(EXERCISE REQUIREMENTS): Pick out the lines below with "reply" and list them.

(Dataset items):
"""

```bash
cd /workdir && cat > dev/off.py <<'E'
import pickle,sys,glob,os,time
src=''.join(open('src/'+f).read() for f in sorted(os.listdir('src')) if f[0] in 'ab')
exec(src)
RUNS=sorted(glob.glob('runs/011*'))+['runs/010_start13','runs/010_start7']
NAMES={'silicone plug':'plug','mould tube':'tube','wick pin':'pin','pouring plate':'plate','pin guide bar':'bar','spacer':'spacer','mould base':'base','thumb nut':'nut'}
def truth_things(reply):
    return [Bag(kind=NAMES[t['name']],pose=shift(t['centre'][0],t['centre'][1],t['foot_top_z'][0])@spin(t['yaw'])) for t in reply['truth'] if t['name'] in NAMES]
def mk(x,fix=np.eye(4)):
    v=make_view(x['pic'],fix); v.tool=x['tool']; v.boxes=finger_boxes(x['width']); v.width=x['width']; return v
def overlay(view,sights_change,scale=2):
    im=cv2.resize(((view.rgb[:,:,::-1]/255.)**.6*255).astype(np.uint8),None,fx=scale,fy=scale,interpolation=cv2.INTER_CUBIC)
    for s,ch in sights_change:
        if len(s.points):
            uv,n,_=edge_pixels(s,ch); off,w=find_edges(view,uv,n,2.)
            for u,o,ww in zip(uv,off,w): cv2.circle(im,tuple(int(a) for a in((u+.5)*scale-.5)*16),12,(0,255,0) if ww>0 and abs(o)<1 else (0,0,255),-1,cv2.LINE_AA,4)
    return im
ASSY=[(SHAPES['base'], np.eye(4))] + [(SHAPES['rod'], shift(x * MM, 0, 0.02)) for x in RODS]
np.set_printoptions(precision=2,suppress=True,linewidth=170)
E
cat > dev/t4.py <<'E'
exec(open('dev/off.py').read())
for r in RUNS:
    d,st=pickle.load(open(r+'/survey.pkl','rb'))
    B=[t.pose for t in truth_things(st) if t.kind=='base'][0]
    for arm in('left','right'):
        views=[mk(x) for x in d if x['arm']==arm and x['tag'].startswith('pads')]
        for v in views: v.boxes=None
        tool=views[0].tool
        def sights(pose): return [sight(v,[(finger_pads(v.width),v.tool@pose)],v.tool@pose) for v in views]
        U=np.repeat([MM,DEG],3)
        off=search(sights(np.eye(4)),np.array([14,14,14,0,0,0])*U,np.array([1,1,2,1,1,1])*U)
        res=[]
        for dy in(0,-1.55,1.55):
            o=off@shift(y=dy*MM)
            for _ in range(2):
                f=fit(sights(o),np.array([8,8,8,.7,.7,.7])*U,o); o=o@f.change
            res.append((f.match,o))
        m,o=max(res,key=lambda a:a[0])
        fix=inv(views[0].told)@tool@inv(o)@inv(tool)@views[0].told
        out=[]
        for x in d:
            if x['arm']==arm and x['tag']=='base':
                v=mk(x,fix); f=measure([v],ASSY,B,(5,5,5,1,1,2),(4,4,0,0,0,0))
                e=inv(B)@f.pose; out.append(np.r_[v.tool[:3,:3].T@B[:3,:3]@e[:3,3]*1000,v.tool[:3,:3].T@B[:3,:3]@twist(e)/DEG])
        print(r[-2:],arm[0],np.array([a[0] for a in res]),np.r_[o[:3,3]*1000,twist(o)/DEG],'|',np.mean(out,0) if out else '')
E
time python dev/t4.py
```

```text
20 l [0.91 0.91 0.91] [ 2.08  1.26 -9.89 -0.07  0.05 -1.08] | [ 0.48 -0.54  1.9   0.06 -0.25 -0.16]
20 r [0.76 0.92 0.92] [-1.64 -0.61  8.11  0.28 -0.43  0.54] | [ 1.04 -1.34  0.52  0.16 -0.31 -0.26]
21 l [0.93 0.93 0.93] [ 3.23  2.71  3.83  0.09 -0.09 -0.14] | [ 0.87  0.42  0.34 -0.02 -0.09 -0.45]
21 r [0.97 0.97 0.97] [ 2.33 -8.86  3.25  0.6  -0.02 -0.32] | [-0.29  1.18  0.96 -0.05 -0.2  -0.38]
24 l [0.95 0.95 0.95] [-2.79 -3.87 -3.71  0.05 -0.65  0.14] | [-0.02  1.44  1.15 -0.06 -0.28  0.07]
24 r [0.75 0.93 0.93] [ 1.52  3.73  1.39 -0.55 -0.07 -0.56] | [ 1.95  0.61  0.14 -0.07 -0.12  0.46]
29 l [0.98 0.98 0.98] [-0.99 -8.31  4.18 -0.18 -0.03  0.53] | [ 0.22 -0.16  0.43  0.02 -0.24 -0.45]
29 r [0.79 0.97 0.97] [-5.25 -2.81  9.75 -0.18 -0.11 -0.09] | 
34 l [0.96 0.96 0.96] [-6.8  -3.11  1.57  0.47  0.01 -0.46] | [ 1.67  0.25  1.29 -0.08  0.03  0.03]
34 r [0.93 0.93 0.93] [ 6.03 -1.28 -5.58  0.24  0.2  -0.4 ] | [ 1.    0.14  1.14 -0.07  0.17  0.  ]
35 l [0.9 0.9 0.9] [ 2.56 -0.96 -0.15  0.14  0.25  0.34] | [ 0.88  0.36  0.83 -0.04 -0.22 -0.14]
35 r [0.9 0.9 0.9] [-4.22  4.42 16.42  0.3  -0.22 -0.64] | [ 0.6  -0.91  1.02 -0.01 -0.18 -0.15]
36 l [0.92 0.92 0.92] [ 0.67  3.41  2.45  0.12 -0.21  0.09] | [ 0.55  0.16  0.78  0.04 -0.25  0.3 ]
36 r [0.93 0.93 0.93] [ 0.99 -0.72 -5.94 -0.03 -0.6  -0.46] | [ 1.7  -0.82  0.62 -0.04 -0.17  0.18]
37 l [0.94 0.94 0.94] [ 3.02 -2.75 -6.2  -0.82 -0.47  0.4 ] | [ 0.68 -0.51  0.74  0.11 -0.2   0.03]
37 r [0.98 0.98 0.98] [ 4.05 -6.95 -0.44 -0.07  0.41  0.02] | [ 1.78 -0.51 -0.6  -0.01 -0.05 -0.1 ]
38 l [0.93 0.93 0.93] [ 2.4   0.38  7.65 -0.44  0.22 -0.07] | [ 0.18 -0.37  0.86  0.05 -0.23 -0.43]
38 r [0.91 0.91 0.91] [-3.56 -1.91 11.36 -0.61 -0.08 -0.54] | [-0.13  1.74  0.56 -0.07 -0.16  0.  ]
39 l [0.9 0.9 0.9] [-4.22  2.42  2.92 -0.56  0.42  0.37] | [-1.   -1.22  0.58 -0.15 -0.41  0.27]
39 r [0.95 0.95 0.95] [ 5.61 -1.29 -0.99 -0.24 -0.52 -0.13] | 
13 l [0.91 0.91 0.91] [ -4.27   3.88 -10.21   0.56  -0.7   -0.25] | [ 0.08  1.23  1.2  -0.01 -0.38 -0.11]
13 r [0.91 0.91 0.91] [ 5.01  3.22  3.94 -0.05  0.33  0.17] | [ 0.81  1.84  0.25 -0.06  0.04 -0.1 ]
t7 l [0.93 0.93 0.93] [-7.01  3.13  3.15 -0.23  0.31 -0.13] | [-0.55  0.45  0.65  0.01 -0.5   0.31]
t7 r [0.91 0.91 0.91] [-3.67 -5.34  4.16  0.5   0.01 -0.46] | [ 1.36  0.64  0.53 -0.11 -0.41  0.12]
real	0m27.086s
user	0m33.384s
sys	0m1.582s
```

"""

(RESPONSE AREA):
def truth_things(reply):
    return [Bag(kind=NAMES[t['name']],pose=shift(t['centre'][0],t['centre'][1],t['foot_top_z'][0])@spin(t['yaw'])) for t in reply['truth'] if t['name'] in NAMES]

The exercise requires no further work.